Missouri’s top health official testified Tuesday that the state health department kept a spreadsheet monitoring detailed personal information about Planned Parenthood patients, tracking patient’s menstrual cycles with the aim of identifying those who had failed abortions — news that has raised questions about patient privacy violations.

The spreadsheet included patients’ medical identification numbers, dates of medical procedures, gestational age of fetuses, and the date of the patient’s last menstrual period, the Kansas City Star reported. Missouri Department of Health and Senior Services Director Dr. Randall Williams said he had a state health inspector create the document using medical records accessed during the state’s annual inspection. The document did not include patient’s names.

Williams’s testimony was part of a hearing over whether Planned Parenthood — Missouri’s lone abortion clinic — can keep its license to perform abortions, the latest move in the battle over abortion access in Missouri. State officials refused to renew the clinic’s license in June, citing concerns over “failed abortions.”

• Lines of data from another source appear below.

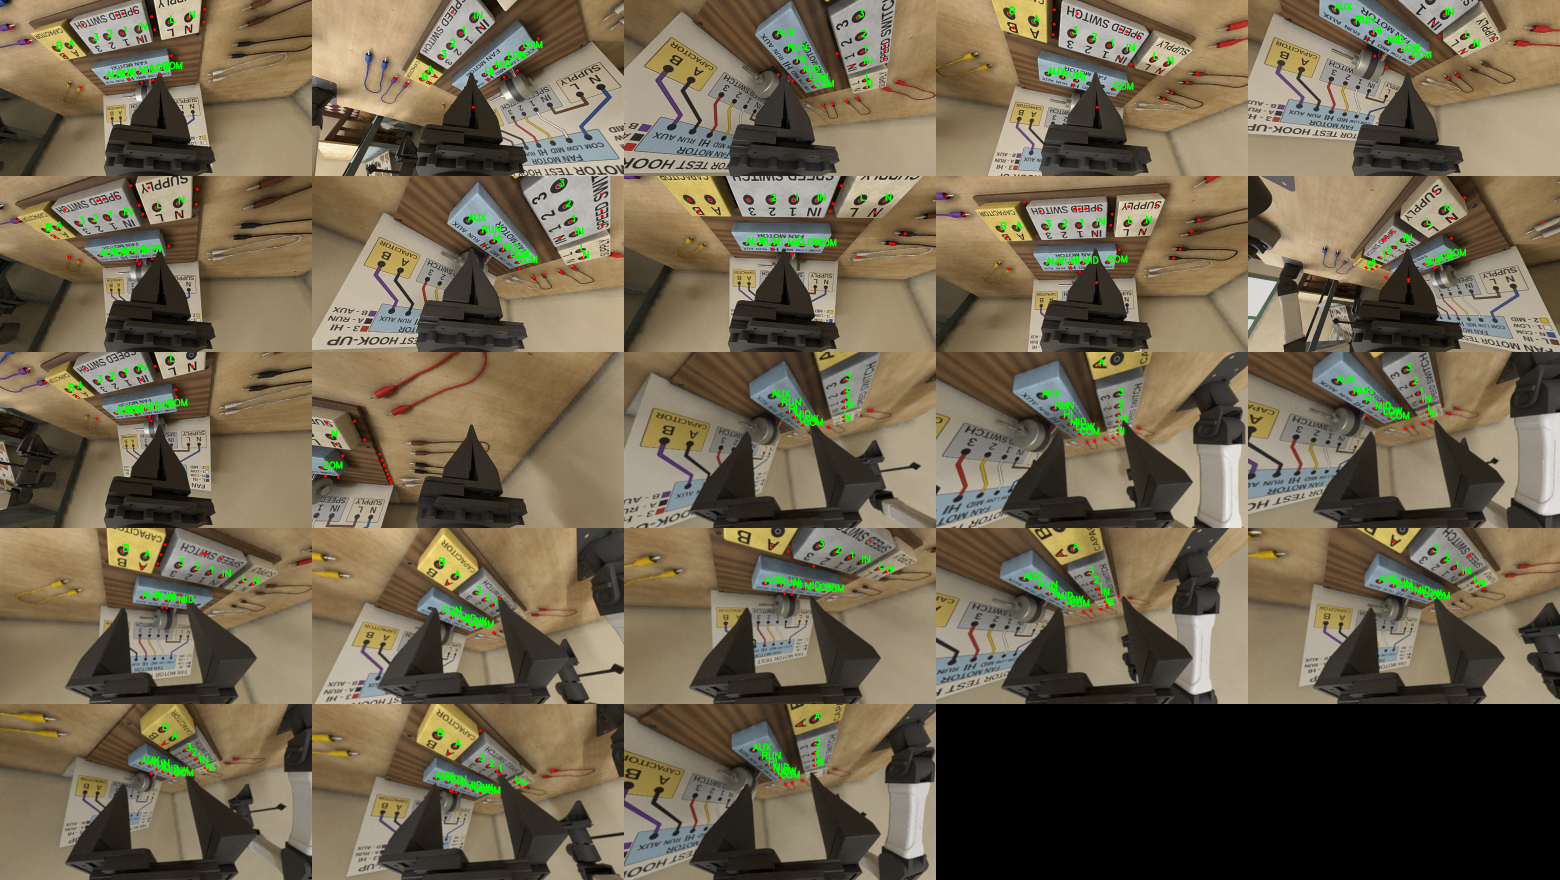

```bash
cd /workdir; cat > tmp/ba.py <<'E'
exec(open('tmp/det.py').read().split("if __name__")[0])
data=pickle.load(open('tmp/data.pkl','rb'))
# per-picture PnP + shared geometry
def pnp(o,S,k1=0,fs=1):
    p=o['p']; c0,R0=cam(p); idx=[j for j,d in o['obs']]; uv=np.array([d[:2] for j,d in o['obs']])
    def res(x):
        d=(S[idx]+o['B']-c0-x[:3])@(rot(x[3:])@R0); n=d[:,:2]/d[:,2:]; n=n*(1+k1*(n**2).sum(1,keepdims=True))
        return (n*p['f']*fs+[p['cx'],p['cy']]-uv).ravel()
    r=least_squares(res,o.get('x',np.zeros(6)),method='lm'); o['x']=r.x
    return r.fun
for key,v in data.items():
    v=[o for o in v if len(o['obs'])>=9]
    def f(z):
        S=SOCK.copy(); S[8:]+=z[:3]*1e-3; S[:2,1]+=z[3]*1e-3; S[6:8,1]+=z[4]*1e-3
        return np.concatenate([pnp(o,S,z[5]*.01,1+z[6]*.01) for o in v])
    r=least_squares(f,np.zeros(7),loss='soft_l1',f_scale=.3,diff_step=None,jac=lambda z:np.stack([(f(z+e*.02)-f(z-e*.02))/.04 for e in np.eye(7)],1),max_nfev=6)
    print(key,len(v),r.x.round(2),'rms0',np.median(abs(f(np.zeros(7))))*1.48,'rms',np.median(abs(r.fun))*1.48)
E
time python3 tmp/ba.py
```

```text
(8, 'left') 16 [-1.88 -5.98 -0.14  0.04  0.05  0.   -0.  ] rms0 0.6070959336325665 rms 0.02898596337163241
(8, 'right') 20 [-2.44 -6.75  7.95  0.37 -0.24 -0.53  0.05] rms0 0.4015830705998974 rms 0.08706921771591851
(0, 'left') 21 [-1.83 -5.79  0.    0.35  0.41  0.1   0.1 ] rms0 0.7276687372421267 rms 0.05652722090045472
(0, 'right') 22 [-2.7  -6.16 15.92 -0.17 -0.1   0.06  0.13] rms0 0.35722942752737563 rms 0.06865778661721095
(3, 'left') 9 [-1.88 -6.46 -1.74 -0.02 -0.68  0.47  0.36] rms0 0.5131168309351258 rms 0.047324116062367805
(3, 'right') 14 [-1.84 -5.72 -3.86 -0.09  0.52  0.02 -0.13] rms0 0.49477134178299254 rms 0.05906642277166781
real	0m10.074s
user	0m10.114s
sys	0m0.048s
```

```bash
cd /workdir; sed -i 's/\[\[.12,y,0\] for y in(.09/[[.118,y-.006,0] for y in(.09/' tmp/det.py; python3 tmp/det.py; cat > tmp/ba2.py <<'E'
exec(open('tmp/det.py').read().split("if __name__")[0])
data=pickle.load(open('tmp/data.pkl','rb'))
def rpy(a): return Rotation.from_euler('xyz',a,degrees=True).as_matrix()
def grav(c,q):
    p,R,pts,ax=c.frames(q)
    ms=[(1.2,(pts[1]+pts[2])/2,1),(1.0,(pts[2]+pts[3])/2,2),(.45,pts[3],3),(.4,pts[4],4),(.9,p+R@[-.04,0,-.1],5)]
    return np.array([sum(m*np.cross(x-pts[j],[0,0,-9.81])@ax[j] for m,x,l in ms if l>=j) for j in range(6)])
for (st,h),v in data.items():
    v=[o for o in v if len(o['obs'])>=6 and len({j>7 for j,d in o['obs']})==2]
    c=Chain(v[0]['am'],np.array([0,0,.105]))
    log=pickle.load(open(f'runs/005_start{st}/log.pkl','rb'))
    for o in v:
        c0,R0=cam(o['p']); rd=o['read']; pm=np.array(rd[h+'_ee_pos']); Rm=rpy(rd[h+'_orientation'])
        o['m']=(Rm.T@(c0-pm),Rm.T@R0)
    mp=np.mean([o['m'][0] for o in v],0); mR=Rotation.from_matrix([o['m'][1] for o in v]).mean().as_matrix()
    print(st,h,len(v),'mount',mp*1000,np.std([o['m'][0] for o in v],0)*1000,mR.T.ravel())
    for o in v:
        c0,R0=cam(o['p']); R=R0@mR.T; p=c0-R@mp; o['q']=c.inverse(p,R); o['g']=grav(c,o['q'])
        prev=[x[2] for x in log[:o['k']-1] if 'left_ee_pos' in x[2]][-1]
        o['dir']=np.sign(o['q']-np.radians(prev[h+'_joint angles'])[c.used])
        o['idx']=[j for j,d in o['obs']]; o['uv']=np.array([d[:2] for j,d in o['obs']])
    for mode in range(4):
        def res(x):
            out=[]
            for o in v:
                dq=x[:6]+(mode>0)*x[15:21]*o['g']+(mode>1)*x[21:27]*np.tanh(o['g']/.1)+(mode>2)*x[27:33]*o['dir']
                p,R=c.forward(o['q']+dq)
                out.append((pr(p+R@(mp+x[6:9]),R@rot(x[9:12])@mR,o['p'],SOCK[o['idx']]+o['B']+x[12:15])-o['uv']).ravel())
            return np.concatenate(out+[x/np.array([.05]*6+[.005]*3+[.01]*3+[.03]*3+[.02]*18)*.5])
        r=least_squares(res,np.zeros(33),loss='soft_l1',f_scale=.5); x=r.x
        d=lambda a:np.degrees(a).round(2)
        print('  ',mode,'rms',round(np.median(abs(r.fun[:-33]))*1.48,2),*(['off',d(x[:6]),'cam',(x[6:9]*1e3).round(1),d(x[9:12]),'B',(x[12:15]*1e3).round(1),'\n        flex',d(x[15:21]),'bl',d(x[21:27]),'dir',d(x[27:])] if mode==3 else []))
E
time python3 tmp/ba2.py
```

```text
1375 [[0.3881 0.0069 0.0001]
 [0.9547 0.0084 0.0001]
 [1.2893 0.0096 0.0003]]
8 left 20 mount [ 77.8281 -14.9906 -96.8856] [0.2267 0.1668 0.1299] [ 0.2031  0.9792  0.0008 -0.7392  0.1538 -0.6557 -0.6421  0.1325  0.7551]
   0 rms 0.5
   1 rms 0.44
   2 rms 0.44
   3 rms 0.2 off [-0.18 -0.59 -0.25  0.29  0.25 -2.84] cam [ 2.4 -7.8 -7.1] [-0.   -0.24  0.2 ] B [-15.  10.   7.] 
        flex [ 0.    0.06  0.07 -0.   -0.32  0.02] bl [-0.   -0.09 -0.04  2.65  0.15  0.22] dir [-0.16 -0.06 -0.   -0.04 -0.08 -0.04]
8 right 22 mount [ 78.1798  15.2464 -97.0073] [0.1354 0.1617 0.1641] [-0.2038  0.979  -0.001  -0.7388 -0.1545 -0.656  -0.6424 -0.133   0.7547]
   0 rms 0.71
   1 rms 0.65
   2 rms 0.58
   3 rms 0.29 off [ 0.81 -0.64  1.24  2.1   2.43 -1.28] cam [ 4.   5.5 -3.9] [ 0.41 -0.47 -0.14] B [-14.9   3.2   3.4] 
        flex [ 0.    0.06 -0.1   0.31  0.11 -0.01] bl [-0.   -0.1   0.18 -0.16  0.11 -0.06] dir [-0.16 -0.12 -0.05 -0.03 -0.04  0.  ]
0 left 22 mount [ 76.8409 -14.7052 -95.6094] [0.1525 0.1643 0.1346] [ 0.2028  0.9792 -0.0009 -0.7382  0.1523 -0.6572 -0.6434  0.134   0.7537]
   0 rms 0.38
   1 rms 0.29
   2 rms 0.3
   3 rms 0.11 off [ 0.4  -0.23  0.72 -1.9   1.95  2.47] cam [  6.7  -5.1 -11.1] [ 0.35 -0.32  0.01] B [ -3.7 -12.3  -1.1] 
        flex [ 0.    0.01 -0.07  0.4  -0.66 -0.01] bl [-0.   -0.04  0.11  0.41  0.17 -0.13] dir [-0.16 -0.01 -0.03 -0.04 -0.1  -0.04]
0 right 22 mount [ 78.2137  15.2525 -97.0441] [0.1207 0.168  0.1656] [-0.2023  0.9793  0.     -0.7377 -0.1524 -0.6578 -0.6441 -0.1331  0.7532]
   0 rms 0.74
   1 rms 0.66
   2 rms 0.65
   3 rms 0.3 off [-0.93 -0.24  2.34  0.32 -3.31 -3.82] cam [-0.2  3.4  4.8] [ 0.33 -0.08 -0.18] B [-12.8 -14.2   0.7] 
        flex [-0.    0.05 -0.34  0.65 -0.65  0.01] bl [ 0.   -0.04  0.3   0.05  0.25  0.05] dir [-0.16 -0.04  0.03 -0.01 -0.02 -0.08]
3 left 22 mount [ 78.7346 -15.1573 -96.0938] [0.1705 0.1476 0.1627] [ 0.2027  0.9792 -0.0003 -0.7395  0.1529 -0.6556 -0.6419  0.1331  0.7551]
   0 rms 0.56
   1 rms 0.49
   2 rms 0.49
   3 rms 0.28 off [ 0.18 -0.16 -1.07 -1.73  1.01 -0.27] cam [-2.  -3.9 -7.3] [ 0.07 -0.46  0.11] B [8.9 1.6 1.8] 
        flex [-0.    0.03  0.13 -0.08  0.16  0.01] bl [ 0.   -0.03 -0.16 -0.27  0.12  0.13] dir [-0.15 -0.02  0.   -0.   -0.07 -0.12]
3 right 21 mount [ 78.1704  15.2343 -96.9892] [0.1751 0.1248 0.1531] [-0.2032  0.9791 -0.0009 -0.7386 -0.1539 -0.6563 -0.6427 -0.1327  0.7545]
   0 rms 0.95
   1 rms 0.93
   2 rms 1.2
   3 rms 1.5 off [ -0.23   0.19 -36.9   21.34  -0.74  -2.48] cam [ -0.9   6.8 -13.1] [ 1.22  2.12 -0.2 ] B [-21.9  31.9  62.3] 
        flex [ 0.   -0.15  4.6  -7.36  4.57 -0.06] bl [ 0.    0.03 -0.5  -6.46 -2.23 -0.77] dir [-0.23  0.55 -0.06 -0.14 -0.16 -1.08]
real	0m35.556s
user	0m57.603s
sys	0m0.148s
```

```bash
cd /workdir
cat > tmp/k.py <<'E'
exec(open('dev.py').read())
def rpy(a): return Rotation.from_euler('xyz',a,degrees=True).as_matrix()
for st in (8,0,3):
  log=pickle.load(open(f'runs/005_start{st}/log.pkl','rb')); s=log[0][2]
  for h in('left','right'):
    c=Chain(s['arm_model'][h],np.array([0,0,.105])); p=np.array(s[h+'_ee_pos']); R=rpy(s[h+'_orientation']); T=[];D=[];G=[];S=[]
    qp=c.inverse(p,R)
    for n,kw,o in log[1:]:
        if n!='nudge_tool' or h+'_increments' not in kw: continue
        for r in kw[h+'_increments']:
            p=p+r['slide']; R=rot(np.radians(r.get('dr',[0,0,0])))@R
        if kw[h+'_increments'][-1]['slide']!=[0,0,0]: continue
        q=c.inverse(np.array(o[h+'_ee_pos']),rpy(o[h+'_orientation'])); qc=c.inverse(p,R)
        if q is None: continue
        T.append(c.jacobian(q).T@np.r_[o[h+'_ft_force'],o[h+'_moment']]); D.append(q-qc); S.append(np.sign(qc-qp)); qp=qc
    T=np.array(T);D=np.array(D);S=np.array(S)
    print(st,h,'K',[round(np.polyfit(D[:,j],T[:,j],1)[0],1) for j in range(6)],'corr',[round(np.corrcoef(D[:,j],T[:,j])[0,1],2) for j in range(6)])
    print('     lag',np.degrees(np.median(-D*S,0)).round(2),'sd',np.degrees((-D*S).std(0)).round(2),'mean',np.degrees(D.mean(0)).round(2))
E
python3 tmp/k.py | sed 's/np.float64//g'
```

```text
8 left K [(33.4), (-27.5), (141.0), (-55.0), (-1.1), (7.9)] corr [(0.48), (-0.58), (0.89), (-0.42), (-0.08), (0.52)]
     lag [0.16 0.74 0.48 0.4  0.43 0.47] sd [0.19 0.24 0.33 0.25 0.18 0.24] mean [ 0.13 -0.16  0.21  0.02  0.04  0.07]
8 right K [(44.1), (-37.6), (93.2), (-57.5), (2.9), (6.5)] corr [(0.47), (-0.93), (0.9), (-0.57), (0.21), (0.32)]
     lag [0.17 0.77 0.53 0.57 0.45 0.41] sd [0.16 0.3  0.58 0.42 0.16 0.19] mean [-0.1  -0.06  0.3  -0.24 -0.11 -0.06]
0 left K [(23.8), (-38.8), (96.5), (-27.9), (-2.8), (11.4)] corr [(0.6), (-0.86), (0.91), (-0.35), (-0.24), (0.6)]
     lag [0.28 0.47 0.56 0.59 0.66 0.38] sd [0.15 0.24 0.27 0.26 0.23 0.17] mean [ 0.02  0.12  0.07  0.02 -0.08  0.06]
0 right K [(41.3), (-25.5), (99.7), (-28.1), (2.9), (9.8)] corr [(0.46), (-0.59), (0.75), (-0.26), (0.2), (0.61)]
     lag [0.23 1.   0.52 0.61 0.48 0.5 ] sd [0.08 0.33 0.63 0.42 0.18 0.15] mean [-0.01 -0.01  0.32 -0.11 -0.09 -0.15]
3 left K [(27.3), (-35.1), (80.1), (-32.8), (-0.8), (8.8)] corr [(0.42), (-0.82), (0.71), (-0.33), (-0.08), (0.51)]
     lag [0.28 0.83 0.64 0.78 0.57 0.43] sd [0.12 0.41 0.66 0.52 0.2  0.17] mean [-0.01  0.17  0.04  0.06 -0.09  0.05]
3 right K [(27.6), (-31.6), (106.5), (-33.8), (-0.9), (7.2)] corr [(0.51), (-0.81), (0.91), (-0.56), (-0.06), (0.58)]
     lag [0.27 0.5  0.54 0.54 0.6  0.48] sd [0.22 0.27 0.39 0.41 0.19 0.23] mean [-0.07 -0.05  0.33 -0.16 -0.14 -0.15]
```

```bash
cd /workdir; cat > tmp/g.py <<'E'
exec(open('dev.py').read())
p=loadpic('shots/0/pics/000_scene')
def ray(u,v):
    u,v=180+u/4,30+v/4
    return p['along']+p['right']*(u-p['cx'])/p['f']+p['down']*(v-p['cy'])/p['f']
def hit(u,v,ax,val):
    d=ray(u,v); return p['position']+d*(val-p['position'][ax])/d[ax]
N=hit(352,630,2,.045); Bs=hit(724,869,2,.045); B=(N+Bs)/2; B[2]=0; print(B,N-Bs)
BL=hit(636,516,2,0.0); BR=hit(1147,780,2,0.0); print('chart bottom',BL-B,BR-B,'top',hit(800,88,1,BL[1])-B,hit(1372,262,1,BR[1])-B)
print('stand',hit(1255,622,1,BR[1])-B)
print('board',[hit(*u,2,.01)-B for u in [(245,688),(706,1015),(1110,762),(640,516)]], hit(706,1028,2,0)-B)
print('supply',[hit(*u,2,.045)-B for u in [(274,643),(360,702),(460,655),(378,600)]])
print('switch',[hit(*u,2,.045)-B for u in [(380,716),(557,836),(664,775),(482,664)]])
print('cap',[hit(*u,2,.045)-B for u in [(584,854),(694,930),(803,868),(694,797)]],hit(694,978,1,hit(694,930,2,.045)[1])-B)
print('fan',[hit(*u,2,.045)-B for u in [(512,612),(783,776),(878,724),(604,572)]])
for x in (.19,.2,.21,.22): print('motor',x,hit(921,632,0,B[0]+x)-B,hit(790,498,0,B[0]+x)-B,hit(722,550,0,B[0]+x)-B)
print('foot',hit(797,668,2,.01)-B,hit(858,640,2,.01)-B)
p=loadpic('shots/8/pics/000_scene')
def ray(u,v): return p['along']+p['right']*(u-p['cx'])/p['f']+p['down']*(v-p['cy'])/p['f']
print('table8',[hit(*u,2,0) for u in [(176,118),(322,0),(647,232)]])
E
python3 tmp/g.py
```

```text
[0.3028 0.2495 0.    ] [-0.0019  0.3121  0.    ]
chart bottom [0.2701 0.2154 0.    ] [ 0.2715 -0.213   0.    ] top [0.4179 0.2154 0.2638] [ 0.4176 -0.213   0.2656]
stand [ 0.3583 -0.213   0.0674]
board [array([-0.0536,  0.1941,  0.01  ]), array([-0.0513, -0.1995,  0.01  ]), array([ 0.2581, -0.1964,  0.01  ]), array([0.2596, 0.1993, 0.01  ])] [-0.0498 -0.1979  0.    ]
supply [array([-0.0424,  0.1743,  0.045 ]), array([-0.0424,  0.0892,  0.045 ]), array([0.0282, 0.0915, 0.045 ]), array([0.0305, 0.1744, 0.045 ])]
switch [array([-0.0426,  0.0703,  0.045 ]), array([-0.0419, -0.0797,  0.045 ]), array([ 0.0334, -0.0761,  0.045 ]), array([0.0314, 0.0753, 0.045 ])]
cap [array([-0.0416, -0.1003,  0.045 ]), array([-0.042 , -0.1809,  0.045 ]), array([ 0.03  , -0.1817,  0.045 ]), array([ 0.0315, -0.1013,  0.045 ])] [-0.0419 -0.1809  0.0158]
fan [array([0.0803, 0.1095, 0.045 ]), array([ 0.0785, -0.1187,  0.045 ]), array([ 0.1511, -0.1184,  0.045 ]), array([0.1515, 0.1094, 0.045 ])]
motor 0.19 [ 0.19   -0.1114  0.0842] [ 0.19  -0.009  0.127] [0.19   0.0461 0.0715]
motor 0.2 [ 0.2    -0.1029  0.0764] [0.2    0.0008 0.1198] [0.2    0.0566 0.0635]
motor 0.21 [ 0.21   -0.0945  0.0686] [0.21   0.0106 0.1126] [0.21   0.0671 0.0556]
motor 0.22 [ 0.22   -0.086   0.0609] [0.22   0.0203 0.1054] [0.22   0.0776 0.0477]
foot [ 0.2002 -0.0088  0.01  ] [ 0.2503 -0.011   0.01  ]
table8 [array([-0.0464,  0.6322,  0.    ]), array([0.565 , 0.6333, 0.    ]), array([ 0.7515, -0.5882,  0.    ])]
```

Williams, an OB/GYN, said he attempted to use the data to determine if women who went in for follow-up appointments after abortions at the St. Louis Planned Parenthood suffered complications. He said his goal was to protect patients, but critics called his investigation an invasion of privacy and demanded his resignation and an investigation by the governor.

Democratic Representative and House minority leader Crystal Quade called on Governor Mike Parson to “immediately investigate whether patient privacy was compromised or laws broken and determine if this is a person who Missourians can be comfortable having in position of public trust.”

“Based on the politics of the state and the passing of an egregious abortion ban bill, I don’t have a lot of hope that the governor is going to make this a priority,” Quade said in an interview.

In May, Republican Missouri Governor Mike Parson signed a law banning abortion after the eighth week of pregnancy with no exceptions for cases of rape and incest. A federal judge blocked the state from enforcing the ban in August.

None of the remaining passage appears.